What is the relationship between other drugs and anxiety?

By | March 27, 2015

There are so many different drugs of use and abuse in our society; it is impossible to discuss more than a few in this text. Several appear commonly: marijuana, cocaine, heroin, prescription opiates, and ecstasy. These are perhaps the most commonly abused after alcohol in the self-management of anxiety.

Marijuana is a long-standing remedy used not just in this culture, but others historically, to help free people from the anxious chains that bind them. Many report that marijuana helps them to feel more free. It often creates a rebellious feeling, one of feeling able to do whatever one wants (the phenomenon commonly reported in adolescents wanting to belong to a group). Marijuana can allow people to feel that their inner selves are acceptable in a social setting, thus illustrating the basic dynamic of an anxiety disorder — that the feeling of shame that commonly accompanies anxiety is unacceptable.

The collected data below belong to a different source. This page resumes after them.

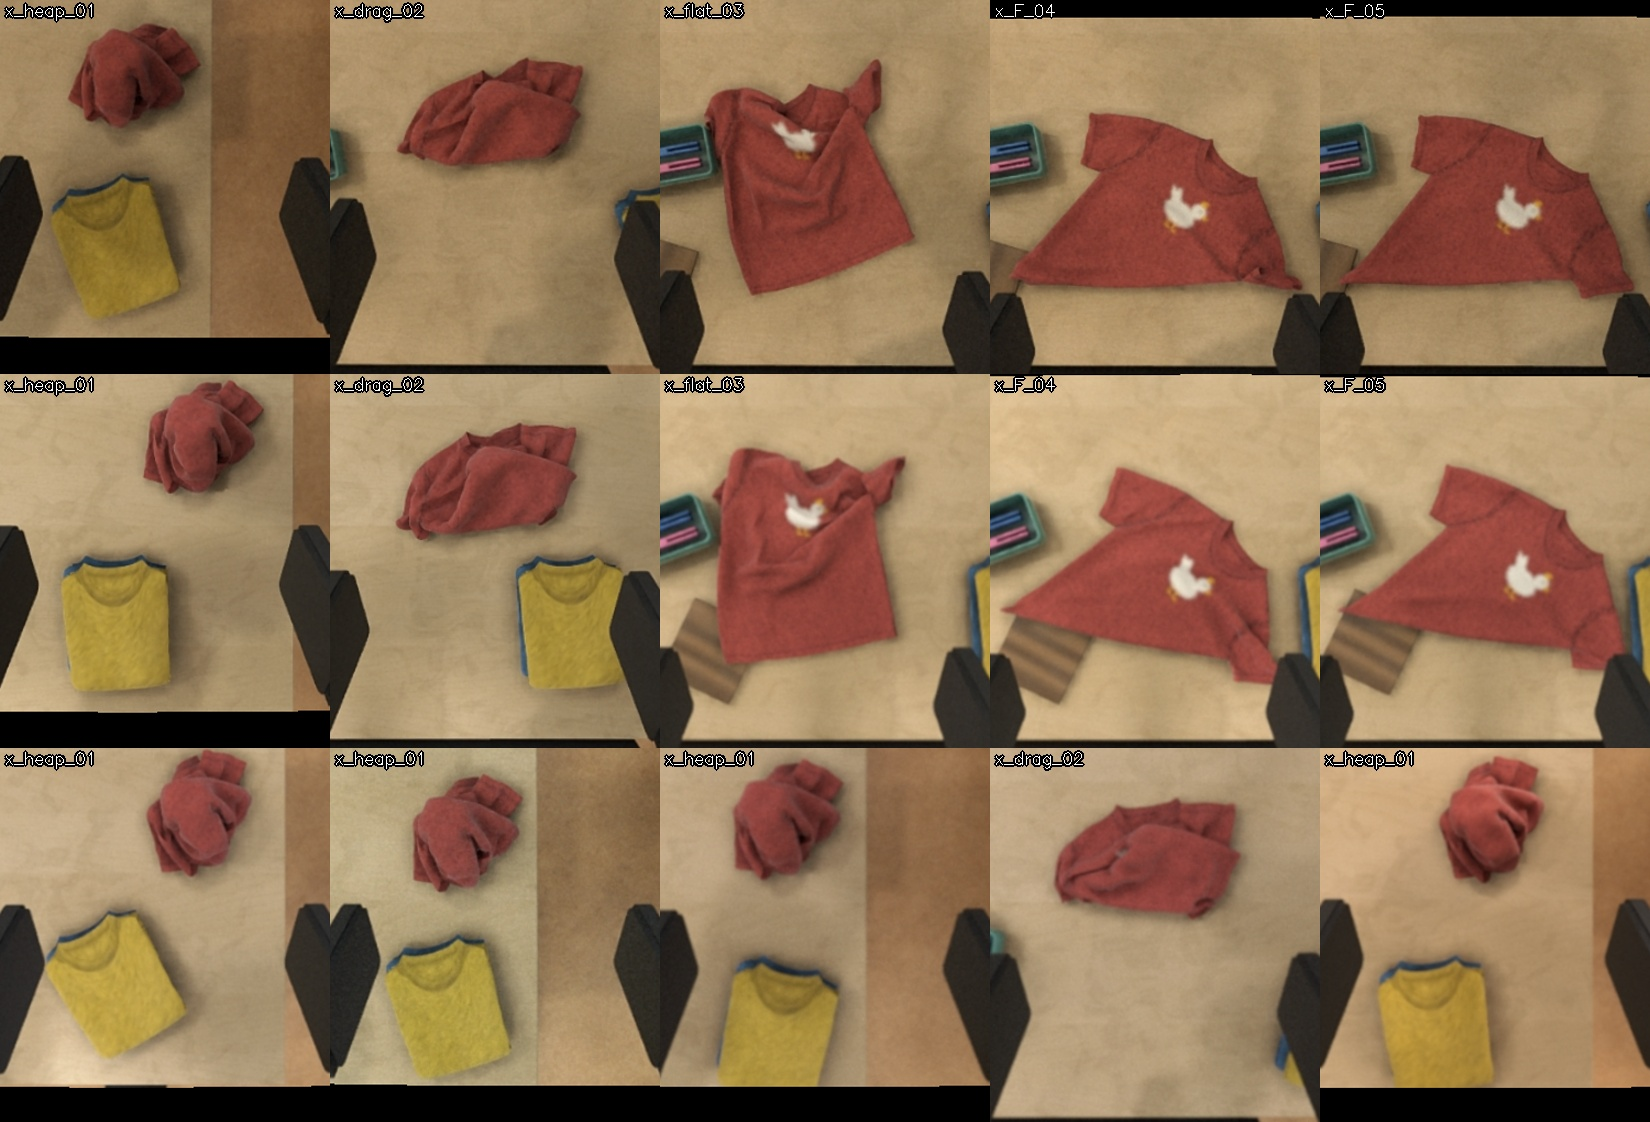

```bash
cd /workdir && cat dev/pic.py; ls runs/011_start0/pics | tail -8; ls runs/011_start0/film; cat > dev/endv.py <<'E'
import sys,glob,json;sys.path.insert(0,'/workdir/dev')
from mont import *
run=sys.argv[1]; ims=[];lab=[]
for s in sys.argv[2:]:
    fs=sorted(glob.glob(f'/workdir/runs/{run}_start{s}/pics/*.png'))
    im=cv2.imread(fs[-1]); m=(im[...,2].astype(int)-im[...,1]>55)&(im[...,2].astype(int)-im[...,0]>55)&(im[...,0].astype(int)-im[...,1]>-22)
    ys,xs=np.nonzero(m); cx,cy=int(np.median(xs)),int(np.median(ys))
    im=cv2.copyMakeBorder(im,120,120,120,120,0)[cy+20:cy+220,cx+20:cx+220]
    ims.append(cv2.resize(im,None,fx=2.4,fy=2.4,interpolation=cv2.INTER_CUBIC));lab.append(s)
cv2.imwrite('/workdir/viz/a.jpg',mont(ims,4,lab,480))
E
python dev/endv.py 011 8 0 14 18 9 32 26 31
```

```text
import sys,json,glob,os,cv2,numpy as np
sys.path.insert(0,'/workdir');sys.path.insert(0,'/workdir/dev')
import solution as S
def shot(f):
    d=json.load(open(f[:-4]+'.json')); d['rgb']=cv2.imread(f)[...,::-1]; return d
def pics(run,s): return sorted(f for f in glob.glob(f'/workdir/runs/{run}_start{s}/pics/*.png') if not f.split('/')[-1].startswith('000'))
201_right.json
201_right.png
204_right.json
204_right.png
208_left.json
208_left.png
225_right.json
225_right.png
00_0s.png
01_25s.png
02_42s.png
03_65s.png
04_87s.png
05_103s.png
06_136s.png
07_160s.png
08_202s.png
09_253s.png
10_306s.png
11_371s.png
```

Cocaine has a similar effect. Often people with post-traumatic stress disorder or the anxiety that stems from depression report that cocaine allows them the energy to stay up all night with friends or lovers talking about many details of their past in a way that feels intimate at the time. Cocaine can create a false sense of energy, security, and intimacy; it often goes along with depression and with the self-medication of depression.

Heroin and other prescription opiates, readily available on the Internet via sham doctors with licenses who make opiates available to anyone for the right price, help people with the anxiety of rage. In my experience, it seems that patients who abuse opiates the most tend to have a primary difficulty with anger, and that the anger, because of its destructive nature, makes them feel unlovable and worthless. However, the opiate also provides a euphoric kind of feeling that recreates feelings of genuine love and belonging. A colleague of mine who works with heroin addicts reports that up to 85% of the opiate addicts whom she treats have been sexually abused. It is not surprising that these patients would create or seek a medium through which they could gratify their appetite for love, but yet do so via a drug that involves no human contact.

Perhaps the most popular anxiety drug of abuse would be ecstasy, also known as the “love drug.” Patients who have used ecstasy at parties and overnight raves often describe feelings of absolute euphoria, love, belonging, and connectedness. They feel safe touching and loving each other, staring at each other’s genitalia, or sensing a blissful, babylike kind of safety in the world. That ecstasy works so well to dissolve anxiety in the short term is entirely compatible with what we know of serotonin’s impact in the treatment of anxiety. Ecstasy increases serotonin quickly and provides immediate relief. The serotonin medicines do so over weeks, with a similar, but a more muted, effect. It is important to keep in mind that ecstasy, like the reported positive effects of many drugs, provides only an artifice of intimacy. In fact, while people feel they are loving and sharing, they might also be acquiring sexually transmitted diseases or going home with partners they later regret having gone home with. Other users report grinding their teeth, developing high fevers, “disco dumping” (defecating in their pants), or ending up in a hospital from its effects on the body, none of which seems so desirable or loving.


Selections from the book: “100 Questions & Answers about Anxiety”, Khleber Chapman Attwell, MD, MPH, 2005.